Despite all these higher costs, I still think going PPO Plus was the best for us because we can go anywhere and have as many second opinions that we want. There is a big list of doctors and hospitals that are preferred which means that they will accept what BCBS will pay them and you don't have to pay the difference. And, even though you can go out of network, you have to pay the difference between what they charged and what BCBS will pay them, which is HUGE. For instance, my husband just had out patient surgery. One of the bills was for approx $4300. BCBS paid them $1800. Now, we only have to 10% of that $1800. If they were out of network we would have to pay the 10% PLUS the difference of $2500. Honestly, I don't know if that difference goes toward your yearly max because every doctor that we ever wanted to see was in their network. His surgery was at Tufts while we live in NH, so yes, you can go to MA hospitals and doctors. You can go to CA hospitals or see WA doctors while living in NH if you like because they would probably be in the national BCBS plan's network.
I mentioned the national network because our BCBS plan is based in Dallas because that's where my husband's company headquarters is. We have used the same cards in IL that we are using in NH. I was told that as long as the doctors are in any BCBS PPO network, we can use them throughout the US.

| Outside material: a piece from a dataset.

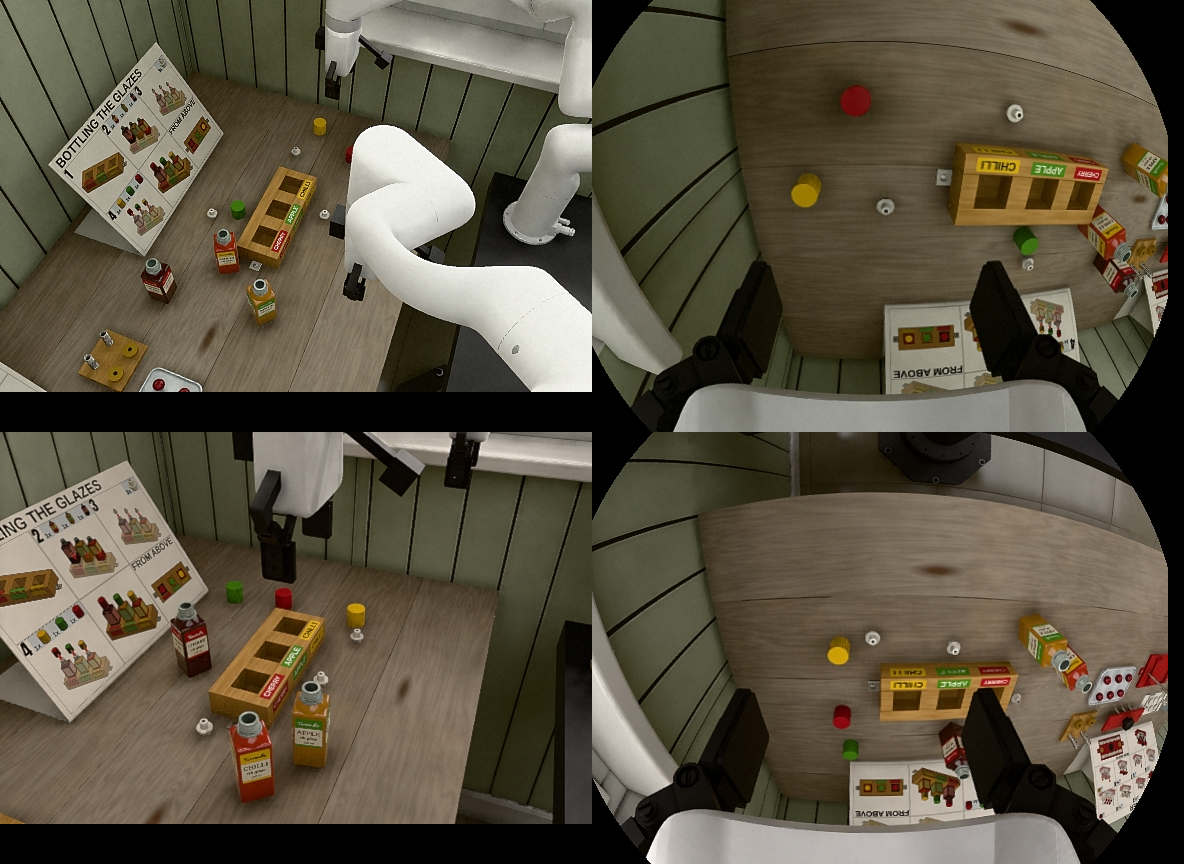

I'm not saying that all HMOs are bad. When I carried our medical coverage in PA, I had an HMO. My daughter who was 9 months old became seriously ill. She was sent to a children's hospital in Philly. Her hospitalization there cost over $110,000 21 years ago and she needed daily blood tests and other treatments after discharge for almost 2 years afterwards. My total out of pocket cost was $30 which included the hospital, tests, & doctors in patient and out patient for 2 years. Something about the way coverage was written, I didn't have to pay my doctor co-pay for specialists and had $0 copay for the tests and hospitals too. Of course, since I had left that job 18 years ago, the HMO coverage through 3 different companies, including Cigna, we had in AZ, NC, and NM sucked.
I think I would only recommend HMO to a single person who is under 40 and has no medical problems.